I’ve had some really good days lately, starting last week helping with a family grief support group (sounds distressing, I know, but I was with a group of hopped-up kids and the vibe was far less Big Bleak Bummer and more Full-Scale Pint-Sized Chaos Goblin), buoyed by some live music and good company, then rounded out nicely with some unseasonably warm and sunny weather.

It’s been the sort of weather that makes a person nervous to enjoy it, really. I mean, I know we get the full mixed springtime bag in Oregon, but 80’s in April is pretty wild. On the one hand, I’ve been happily soaking up the vitamin D(opamine), on the other, I’m like … am I the frog who is cluessly splashing around praising the water’s comfort as it makes its way towards boiling point?

Well, probably. But what am I going to do about that, right? I bought those stupid resuable straws, I did my part!! (Just kidding. Although I DO have some v strong butthurts over the lie foisted upon consumers that it was up to us to save the planet by guiltily scrimping on paper toweling etc while the corporations doing the actual damage continued with full toxic impunity.)

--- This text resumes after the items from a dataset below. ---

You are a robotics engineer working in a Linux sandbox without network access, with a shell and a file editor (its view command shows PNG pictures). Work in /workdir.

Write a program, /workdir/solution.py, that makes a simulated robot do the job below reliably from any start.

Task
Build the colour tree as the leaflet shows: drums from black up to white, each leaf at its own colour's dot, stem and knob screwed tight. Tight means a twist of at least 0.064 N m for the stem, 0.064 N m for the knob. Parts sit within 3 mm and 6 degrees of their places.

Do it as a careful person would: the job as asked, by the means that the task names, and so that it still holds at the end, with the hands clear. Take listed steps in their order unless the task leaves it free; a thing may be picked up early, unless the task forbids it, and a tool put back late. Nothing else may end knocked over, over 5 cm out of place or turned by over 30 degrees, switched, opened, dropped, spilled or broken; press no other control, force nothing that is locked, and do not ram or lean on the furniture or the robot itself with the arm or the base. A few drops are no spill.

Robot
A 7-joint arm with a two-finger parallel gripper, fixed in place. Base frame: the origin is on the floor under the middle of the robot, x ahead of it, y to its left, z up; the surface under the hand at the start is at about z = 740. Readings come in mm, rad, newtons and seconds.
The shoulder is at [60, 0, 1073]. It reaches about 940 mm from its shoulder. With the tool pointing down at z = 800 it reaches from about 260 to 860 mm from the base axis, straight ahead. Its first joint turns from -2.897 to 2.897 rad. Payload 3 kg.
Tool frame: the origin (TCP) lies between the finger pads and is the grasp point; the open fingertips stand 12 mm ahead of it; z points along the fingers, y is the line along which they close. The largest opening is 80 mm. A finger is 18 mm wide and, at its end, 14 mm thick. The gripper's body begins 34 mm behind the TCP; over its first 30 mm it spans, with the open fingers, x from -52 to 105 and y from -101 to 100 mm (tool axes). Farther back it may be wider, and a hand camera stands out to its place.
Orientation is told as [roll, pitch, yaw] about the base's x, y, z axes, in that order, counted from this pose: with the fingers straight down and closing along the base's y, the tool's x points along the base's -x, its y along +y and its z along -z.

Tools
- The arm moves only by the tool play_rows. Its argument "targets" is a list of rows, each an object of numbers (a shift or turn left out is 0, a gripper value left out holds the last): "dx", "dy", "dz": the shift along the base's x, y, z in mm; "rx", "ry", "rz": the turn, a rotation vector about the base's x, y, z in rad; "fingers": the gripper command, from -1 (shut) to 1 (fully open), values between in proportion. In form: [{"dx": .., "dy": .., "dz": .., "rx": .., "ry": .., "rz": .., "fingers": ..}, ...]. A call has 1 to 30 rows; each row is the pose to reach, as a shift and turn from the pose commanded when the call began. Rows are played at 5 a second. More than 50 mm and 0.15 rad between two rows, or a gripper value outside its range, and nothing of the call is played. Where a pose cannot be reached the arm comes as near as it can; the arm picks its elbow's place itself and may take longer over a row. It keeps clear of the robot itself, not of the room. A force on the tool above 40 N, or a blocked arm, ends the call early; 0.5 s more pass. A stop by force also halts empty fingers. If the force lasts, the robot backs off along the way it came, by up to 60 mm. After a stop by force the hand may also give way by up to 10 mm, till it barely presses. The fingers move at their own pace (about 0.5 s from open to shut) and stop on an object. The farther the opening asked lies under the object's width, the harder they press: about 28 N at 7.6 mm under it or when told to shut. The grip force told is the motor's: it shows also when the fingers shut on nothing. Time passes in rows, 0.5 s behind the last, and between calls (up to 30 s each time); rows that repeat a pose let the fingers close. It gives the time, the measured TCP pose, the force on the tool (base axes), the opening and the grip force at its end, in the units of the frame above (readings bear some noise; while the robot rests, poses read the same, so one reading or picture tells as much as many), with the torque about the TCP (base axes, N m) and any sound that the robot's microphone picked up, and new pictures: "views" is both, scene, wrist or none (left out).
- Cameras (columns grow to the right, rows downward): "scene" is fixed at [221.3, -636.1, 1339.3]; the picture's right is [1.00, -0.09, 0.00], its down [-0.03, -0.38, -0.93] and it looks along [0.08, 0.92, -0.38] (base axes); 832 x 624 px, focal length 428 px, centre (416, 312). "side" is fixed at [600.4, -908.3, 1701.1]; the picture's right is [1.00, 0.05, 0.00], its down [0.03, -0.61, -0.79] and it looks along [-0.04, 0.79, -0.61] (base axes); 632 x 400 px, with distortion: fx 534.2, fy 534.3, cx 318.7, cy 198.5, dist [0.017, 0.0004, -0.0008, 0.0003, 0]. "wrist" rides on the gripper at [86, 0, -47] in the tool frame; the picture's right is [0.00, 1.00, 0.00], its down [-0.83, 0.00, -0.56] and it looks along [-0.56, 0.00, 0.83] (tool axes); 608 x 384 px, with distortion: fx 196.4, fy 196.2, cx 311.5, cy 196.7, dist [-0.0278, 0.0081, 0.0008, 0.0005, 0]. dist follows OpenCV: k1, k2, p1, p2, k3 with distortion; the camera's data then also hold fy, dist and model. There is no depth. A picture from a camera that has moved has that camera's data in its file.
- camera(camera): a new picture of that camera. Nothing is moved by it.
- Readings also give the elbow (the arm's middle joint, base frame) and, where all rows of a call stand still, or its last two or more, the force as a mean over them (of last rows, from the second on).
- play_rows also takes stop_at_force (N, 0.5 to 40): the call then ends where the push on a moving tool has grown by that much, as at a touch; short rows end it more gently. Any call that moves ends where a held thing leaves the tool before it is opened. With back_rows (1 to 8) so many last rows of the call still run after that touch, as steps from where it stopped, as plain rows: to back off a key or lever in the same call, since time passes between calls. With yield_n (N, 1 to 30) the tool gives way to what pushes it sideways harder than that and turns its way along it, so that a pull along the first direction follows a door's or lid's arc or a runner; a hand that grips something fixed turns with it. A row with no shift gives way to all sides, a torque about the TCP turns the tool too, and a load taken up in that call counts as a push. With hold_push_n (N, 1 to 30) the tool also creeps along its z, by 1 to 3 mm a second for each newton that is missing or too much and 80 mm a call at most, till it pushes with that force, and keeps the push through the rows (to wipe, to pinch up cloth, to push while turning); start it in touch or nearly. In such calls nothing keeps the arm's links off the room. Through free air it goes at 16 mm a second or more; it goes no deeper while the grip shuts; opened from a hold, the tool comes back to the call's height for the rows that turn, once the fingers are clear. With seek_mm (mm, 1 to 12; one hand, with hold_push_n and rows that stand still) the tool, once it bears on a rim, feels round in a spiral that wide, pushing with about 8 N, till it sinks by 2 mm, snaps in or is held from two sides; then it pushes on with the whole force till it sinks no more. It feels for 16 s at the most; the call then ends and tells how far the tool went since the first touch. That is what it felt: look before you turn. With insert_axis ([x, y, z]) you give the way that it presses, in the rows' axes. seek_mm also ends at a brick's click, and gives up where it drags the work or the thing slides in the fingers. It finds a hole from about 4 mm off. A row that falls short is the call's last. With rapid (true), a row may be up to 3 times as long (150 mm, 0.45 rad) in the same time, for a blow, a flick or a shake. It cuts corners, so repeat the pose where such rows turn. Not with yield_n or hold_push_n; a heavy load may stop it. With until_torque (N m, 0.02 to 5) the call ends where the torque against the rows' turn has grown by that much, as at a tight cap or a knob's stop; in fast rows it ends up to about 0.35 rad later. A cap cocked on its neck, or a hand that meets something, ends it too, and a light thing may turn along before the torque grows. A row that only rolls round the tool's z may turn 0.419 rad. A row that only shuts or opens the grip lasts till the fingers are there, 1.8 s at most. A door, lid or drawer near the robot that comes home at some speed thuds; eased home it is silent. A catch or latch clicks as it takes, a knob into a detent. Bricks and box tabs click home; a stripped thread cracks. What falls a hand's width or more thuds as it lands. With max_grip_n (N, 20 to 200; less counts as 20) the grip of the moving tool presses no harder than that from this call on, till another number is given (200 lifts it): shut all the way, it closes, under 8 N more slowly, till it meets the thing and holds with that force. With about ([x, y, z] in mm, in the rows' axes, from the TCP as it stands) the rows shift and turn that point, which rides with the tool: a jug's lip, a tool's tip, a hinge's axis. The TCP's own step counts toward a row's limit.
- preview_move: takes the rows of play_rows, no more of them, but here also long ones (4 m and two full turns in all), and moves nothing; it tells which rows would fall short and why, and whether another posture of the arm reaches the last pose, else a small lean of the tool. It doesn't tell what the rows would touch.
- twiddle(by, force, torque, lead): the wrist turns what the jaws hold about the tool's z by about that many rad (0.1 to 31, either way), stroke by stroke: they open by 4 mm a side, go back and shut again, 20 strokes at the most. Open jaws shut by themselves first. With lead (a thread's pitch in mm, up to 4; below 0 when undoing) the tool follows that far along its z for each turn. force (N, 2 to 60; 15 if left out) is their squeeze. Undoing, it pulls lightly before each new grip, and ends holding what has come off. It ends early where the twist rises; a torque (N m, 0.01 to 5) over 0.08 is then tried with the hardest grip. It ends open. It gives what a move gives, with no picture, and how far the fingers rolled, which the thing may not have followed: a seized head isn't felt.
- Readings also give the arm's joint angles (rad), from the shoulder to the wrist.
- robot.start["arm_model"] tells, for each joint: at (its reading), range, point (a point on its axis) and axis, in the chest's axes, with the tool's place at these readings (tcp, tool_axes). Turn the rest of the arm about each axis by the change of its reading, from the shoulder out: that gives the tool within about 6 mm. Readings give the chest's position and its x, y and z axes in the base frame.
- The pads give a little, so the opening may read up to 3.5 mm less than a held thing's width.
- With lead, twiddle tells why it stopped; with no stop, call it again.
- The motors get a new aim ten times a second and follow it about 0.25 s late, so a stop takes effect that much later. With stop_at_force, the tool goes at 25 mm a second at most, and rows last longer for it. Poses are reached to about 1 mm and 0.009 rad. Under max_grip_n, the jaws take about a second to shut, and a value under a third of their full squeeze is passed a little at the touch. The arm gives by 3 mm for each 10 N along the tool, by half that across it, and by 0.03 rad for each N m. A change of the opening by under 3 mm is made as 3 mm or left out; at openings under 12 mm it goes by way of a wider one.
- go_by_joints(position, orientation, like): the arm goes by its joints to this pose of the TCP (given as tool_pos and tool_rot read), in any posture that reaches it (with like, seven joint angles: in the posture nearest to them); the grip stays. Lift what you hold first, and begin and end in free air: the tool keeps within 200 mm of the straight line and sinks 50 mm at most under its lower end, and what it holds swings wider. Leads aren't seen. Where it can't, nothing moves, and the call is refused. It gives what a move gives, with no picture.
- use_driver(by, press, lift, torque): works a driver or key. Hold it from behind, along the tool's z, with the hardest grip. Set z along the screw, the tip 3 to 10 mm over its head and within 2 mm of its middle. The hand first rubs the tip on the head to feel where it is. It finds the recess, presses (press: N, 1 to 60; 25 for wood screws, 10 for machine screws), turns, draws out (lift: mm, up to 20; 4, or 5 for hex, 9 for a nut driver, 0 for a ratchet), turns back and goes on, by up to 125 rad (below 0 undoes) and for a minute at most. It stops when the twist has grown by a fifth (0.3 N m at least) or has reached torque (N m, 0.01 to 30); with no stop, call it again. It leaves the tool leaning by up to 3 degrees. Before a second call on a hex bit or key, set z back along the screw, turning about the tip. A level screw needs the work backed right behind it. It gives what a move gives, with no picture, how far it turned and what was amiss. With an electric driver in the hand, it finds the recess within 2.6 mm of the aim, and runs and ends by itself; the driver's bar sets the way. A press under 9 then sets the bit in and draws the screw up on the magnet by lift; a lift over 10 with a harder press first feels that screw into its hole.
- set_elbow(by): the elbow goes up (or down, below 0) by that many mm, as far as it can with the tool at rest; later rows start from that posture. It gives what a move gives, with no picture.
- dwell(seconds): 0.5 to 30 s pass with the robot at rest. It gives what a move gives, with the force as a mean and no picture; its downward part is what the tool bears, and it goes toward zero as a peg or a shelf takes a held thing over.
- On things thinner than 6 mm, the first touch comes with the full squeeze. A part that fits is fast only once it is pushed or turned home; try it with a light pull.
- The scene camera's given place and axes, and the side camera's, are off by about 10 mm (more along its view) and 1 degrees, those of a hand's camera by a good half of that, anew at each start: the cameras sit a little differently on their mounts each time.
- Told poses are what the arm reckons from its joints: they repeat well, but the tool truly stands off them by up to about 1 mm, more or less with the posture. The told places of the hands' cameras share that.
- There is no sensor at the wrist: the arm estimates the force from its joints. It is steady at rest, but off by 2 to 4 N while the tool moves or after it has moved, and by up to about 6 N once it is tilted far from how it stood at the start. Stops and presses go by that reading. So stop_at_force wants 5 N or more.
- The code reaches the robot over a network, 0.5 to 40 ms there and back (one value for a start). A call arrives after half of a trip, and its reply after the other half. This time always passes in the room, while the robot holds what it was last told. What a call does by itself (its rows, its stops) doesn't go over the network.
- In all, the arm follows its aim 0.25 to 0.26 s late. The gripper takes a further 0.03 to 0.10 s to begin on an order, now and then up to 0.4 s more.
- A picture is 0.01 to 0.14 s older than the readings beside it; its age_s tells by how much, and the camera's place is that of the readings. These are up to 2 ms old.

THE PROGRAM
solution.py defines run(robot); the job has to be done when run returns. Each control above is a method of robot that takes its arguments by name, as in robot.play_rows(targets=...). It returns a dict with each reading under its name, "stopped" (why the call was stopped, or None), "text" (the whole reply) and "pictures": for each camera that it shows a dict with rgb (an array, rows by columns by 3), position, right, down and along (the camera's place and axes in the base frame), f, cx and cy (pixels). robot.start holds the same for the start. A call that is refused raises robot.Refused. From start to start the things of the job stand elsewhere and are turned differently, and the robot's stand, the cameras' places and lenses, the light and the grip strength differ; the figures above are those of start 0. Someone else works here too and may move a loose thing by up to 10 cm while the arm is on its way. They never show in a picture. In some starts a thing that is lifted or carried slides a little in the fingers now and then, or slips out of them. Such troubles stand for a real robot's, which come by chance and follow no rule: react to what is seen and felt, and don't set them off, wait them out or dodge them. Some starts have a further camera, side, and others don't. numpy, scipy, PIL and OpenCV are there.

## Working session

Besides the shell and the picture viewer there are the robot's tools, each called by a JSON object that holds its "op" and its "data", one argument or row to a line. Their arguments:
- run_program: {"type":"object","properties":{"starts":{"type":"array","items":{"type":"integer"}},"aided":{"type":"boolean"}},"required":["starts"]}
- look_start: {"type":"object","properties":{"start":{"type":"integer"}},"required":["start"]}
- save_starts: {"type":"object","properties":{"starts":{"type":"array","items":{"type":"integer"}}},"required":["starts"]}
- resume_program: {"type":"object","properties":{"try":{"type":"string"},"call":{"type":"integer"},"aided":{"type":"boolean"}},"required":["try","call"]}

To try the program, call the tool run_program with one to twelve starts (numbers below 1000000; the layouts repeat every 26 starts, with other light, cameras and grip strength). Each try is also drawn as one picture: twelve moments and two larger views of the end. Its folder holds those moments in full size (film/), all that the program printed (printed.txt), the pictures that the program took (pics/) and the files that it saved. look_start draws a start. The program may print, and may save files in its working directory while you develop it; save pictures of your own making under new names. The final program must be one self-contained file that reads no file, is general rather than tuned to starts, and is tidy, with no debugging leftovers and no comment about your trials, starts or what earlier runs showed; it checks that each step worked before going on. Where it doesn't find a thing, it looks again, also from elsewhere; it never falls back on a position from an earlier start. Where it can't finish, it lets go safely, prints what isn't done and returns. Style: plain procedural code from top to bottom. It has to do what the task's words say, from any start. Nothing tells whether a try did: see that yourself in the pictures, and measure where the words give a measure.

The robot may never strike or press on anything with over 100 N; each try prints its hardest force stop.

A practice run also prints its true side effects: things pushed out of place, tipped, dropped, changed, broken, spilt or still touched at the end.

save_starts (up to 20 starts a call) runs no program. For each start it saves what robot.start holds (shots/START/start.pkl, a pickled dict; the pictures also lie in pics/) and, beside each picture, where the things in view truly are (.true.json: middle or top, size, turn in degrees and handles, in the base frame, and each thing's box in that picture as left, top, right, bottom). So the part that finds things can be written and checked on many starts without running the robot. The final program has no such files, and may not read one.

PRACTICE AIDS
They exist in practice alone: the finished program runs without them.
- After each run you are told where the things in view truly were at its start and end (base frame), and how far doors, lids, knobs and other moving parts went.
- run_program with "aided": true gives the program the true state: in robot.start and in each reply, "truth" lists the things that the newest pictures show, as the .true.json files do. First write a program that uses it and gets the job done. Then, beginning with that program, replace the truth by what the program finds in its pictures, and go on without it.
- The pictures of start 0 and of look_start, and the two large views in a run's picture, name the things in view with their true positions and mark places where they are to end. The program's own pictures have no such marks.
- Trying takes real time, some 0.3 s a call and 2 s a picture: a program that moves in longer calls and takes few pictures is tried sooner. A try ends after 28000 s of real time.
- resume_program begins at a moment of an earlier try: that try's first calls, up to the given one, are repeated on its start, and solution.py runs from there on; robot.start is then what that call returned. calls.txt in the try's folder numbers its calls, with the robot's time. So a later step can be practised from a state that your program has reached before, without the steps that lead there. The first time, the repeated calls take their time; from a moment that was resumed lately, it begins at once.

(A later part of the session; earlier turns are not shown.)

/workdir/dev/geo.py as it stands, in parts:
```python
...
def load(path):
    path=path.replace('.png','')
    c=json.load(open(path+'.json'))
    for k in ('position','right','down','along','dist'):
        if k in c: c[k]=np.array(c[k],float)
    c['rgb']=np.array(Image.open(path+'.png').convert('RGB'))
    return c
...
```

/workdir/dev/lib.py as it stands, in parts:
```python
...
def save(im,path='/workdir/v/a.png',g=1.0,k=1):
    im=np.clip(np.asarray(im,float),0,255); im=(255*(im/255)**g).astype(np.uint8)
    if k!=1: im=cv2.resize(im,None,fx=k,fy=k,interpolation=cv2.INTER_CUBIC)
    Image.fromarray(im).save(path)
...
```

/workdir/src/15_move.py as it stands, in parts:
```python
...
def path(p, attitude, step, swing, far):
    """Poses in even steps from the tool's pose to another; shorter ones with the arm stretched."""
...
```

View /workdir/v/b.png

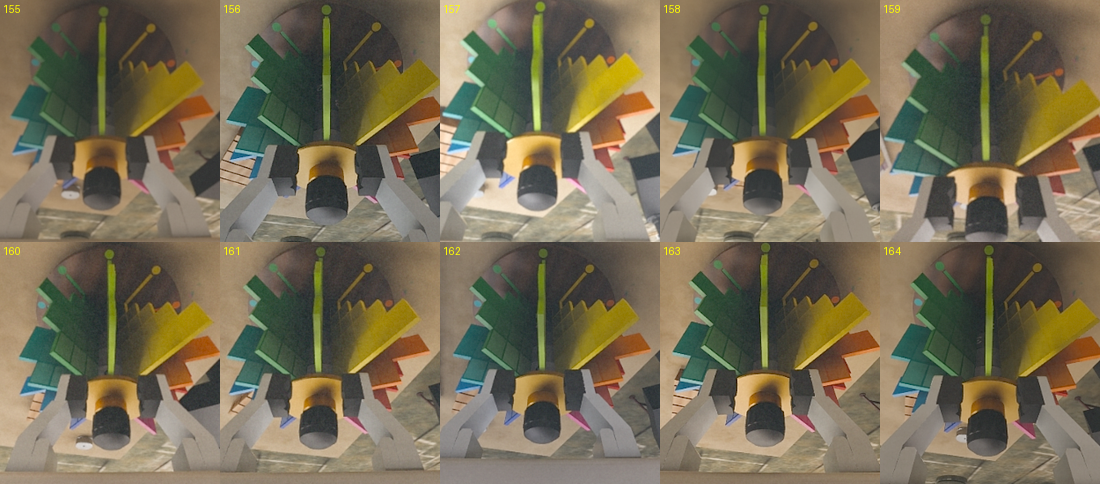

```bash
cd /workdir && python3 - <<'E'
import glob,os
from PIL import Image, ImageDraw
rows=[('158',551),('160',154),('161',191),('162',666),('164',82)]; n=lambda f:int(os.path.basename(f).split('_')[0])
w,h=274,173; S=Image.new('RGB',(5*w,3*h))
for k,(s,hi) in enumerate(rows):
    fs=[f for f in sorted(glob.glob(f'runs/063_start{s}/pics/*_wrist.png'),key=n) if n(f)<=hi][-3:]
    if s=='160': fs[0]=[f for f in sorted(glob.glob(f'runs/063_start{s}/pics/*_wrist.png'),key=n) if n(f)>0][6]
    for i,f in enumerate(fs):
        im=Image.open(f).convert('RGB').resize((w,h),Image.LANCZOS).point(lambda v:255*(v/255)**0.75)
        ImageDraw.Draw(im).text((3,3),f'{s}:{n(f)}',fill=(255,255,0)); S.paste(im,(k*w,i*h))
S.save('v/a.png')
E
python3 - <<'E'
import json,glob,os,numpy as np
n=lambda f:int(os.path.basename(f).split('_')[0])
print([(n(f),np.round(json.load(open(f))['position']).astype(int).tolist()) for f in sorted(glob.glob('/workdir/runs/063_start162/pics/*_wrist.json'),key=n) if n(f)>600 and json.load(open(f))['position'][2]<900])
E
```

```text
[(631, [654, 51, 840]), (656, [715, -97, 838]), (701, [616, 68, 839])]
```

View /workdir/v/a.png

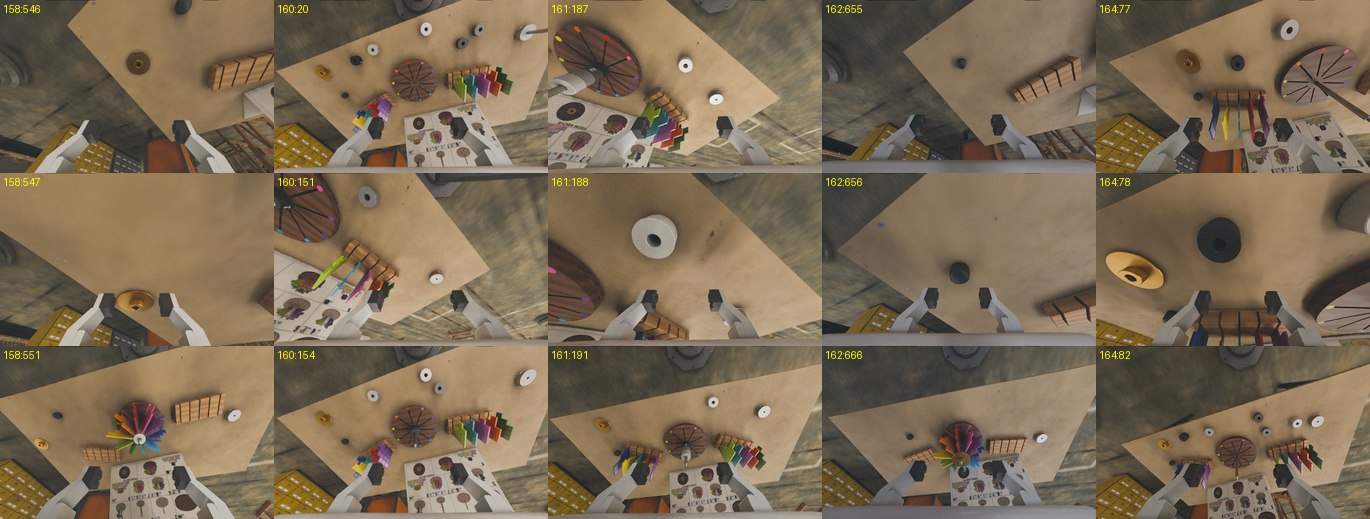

It’s sort of like how I view AI tech. Do I increasingly believe it’s going to ruin our culture and ability to believe anything we see or read and possibly kill us all, yes, do I also enjoy using its tools for all sorts of things, also yes. It’s here, it’s far beyond my ability as one person to effect its advance in any way. May as well lie out in the deadly laser sunshine/ask ChatGPT how to fix my disconnected CarPlay.

Maybe it’s due to the surge in warm temps and/or being outside so much, but I’ve also been in full-scale histamine overkill the last two days. I would actually suspect something more serious except for how this presents, classic allergy hell of nonstop sneezing/itching nose/itching and watery eyes. THE WORST. Okay, the worst is having a president who openly declares his intent to commit genocide (wtf wtf wtf the whole world is shoulder-deep in a cycle of abuse by this dipshit psycho), but shitty allergies are no fun either. I don’t remember ever having so much trouble with allergies so perhaps that is something else that aging surprises you with. “Welcome to 52! Now your legs are saggy and breathing air makes you want to claw your face off!”

I am tired of blowing my nose for sure but it is worth it to have spent so much time enjoying my backyard. The yard was one place that still didn’t really feel like mine — aside from a bit of planting last fall, it had no personality to speak of. Now there are more flowers, container pots here and there, and some inexpensive places to sit and lounge. I’ve discovered that it’s a very quiet place, with no neighbors seeming to be in their own yards that touch up against mine. It’s different from my previous yard, smaller with less privacy, fewer trees, more far-off road noise. It’s got a lot of unpretty power lines strung overhead. The lawn is in a deathfight between grass and dandelions and the weeds are surging ahead.

But it is MINE, all mine. I was out there all weekend for the most part, with Billy hanging out nearby on his harness. Sunshine overhead, music playing from my little speaker. A yard full of potential, with some well-established plants and plenty of room for more. All up to me to decide how I want it to grow over time.